Покров для архиепископа - Питер Тремейн 14 стр.


Не находя слов, она развернулась и вылетела из комнаты. Фурий Лициний бессильно смотрел на все это. Эадульф сел и покачал головой.

- Теперь у тебя есть враг, Фидельма, - с сожалением произнес он.

Фидельма выглядела спокойной, только на щеках еще пылали пятна, а в ясных глазах плясали странные огоньки.

- У кого нет врага, у того никогда не будет и друга, - заметила она. - Можно судить о человеке по его врагам, и я бы предпочла, чтобы обо мне судили как о враге этой женщины, нежели как о ее друге. - Она повернулась к Лицинию: - Попытайтесь найти сестру Эафу и привести ее сюда втайне от настоятельницы Вульфрун.

Ошеломленный юный тессерарий вскинул руку, впервые салютуя Фидельме.

- Зачем втайне? - с удивлением спросил Эадульф, когда Фурий Лициний вышел.

- Вульфрун очень деспотична. Неужели это только глупость, или у ее надменности есть какая-то причина? Не пытается ли она скрыть что-то под маской наглого высокомерия?

Саксонец поморщился.

- Она хвалится очень влиятельной родней, Фидельма. Я бы на твоем месте был поосторожнее.

- Они имеют влияние только в саксонских землях. Я не собираюсь появляться там, когда уеду отсюда.

При мысли об ее отъезде Эадульф внезапно ощутил легкую тревогу и не мог понять отчего.

- В любом случае, - сказал он, - мне не кажется, что настоятельница Вульфрун добавила много нового в нашу копилку.

Фидельма была в раздумьях.

- Но зато она показала, что не готова открыться для разговора, и предпочла спрятаться за своим высокомерием.
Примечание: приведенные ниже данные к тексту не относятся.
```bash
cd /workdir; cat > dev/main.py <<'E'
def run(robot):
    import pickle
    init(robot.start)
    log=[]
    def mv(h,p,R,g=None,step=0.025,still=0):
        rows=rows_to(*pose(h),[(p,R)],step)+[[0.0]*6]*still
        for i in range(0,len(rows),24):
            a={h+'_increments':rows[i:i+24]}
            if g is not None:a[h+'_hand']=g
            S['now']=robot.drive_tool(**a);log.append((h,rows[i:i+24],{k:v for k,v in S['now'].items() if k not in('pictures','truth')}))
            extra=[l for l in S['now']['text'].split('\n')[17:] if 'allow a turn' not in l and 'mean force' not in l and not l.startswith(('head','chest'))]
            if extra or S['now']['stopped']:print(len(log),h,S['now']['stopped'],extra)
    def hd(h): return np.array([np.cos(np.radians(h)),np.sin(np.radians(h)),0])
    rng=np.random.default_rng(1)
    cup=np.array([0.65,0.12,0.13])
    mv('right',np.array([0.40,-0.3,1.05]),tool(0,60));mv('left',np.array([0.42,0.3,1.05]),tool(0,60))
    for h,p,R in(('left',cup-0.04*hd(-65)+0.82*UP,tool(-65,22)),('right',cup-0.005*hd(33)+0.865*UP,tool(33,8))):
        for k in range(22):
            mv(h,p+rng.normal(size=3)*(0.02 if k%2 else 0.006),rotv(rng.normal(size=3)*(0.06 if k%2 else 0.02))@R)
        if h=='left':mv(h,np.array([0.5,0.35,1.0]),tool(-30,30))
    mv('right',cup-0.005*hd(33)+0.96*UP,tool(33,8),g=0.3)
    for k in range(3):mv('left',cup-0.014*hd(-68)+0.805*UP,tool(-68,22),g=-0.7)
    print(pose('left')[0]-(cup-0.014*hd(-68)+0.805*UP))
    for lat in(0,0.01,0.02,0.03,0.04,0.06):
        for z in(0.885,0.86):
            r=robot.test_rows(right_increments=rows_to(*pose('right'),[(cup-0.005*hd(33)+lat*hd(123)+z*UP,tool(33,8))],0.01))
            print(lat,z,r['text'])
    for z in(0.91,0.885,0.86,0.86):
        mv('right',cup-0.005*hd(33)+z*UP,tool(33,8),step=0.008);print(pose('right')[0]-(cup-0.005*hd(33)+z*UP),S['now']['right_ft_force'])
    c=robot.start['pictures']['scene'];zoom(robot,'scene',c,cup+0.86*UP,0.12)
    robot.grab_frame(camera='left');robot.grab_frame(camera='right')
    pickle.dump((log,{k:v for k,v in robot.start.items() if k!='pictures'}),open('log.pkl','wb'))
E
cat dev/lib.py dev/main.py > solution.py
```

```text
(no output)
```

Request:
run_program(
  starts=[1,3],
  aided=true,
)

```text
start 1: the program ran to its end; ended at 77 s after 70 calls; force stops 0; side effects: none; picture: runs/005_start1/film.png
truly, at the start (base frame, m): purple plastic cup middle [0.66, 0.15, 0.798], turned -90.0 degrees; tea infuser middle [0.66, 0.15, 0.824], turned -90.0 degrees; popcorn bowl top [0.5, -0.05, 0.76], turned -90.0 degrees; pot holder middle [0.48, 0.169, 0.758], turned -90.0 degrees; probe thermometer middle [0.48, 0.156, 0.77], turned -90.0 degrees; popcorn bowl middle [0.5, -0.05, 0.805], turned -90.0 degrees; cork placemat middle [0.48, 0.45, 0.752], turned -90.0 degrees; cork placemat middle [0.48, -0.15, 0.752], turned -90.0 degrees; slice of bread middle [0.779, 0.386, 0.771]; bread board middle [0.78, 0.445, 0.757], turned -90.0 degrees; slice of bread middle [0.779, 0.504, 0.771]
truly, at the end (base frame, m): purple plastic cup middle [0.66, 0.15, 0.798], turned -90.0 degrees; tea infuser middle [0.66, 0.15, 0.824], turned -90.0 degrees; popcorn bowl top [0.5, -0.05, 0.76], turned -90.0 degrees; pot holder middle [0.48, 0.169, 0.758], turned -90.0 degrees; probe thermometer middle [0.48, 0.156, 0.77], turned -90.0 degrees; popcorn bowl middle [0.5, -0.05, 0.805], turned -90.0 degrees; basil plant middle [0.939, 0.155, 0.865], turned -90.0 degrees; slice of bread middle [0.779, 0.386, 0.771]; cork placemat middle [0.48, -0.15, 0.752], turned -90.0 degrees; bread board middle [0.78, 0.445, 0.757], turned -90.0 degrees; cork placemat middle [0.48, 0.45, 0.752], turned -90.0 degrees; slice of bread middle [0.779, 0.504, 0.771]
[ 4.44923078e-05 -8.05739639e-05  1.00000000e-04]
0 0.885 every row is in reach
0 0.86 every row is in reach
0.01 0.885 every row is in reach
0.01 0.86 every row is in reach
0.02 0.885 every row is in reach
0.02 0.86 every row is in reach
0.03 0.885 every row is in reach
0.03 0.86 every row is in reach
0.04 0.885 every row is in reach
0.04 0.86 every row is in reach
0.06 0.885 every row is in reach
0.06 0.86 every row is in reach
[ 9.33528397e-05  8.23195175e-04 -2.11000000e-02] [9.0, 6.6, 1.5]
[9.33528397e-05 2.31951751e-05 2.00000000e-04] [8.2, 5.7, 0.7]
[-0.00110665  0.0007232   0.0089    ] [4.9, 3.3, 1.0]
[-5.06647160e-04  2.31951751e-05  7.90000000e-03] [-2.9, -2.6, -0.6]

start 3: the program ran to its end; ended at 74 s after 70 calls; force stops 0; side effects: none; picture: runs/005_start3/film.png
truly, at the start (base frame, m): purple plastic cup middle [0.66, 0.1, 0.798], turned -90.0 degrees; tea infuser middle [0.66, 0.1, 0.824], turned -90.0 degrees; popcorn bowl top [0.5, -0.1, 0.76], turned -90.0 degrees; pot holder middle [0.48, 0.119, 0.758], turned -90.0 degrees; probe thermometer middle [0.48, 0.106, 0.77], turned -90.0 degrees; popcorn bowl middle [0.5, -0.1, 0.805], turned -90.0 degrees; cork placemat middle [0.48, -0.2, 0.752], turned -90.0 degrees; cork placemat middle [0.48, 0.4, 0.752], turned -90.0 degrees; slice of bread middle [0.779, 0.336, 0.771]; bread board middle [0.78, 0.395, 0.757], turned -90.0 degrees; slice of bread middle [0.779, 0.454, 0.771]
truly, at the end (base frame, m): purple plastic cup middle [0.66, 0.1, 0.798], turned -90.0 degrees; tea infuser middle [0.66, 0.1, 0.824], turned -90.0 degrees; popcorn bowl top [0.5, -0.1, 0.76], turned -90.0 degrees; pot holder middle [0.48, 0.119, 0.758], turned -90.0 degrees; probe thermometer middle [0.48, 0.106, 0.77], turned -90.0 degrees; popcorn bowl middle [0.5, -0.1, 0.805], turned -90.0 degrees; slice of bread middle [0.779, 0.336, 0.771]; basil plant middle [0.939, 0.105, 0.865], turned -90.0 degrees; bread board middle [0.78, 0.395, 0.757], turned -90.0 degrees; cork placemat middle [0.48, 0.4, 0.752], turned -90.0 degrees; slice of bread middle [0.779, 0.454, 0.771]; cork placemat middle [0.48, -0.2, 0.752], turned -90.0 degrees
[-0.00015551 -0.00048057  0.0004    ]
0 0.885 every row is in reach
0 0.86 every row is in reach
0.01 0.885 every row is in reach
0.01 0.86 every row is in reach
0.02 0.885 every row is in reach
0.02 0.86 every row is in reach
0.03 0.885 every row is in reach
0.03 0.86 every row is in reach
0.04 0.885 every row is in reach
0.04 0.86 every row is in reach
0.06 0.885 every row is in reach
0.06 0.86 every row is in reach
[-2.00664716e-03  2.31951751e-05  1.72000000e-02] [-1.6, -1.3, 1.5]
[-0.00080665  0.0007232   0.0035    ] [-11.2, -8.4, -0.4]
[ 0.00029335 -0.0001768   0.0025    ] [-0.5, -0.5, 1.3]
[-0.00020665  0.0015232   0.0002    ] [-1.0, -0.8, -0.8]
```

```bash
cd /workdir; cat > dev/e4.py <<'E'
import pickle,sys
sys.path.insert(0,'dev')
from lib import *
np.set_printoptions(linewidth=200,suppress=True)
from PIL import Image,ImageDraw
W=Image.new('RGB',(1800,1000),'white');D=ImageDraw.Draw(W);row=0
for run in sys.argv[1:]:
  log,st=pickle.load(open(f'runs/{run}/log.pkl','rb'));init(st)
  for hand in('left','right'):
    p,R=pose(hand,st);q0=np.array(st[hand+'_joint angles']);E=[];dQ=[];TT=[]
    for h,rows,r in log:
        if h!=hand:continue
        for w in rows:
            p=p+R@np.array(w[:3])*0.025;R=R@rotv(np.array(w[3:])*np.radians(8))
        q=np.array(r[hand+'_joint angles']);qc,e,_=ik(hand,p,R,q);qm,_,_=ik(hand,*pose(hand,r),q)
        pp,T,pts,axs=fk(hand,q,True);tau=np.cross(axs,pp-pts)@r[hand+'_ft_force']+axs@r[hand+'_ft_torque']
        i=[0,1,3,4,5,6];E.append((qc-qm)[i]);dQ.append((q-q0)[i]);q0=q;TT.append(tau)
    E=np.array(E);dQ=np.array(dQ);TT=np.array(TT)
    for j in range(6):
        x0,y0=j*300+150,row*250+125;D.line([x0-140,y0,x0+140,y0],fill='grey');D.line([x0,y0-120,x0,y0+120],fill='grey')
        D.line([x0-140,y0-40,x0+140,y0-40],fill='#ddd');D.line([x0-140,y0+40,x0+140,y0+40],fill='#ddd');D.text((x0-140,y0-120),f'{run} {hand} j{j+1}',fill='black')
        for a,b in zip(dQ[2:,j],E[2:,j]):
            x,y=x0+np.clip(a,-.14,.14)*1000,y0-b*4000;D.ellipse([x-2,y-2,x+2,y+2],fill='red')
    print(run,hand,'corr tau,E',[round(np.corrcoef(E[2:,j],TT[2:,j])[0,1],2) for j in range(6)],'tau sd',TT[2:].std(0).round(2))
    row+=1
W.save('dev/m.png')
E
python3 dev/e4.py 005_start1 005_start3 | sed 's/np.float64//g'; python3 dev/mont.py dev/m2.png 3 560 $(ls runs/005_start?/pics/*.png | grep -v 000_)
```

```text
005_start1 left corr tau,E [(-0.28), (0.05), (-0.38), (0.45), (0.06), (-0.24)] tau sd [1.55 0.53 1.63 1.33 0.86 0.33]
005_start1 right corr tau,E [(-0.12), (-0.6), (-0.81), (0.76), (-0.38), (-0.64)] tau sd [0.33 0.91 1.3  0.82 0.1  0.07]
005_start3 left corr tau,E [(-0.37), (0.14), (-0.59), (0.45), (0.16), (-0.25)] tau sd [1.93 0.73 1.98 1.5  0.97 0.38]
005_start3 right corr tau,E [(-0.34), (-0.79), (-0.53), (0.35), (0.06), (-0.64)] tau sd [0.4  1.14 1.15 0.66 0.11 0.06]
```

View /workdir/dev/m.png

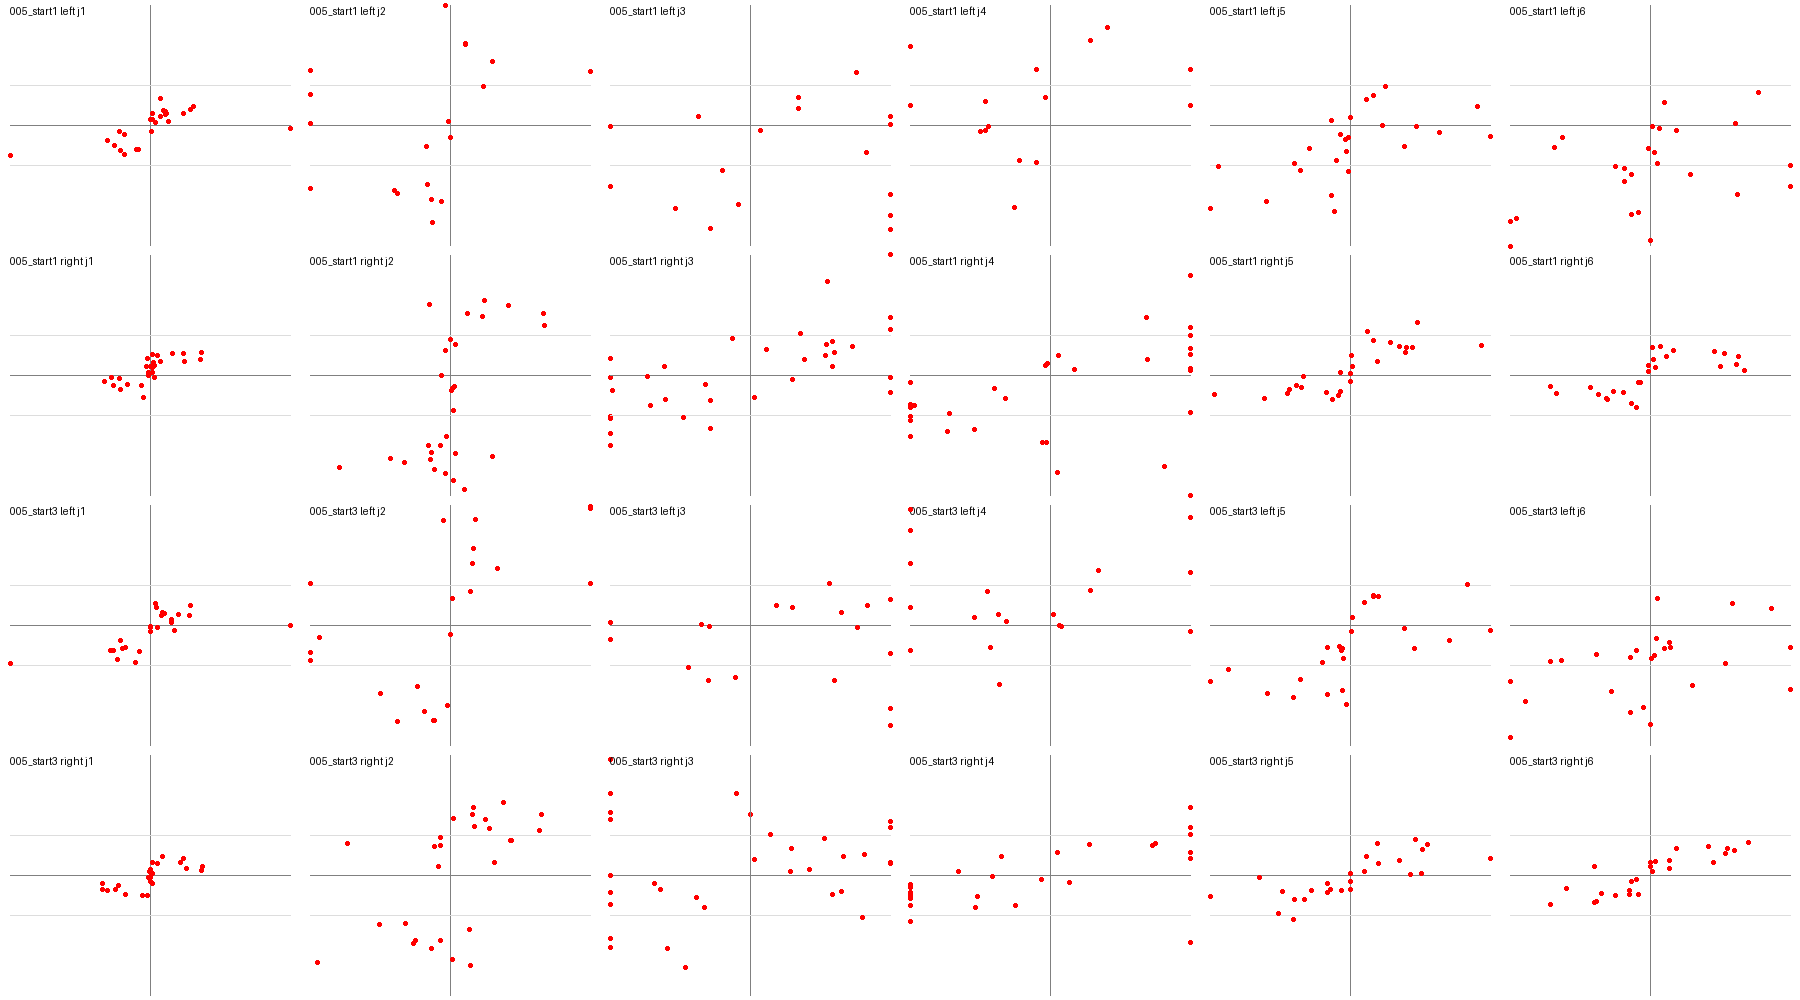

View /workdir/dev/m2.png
Не Овидий ли еще сказал, что лучший способ защиты - это нападение?

Эадульф хмурился, раздумывая.

- Но что она могла скрывать?

Фидельма усмехнулась.

- Это-то нам и предстоит выяснить.

Эадульф чуть кивнул. Потом сказал:

- Но какое значение для расследования может иметь то, что скажет Вульфрун?

Фидельма протянула к нему руку и положила ладонь на его предплечье.

- Кажется, ты просто повторяешь свой вопрос, Эадульф. Давай подумаем. - Она откинулась на стул. - Почему она так стремится защититься, что ей приходится нападать? Это просто такой нрав, или она знает что-то особенное?

Эадульф взглянул на нее растерянно и ничего не сказал.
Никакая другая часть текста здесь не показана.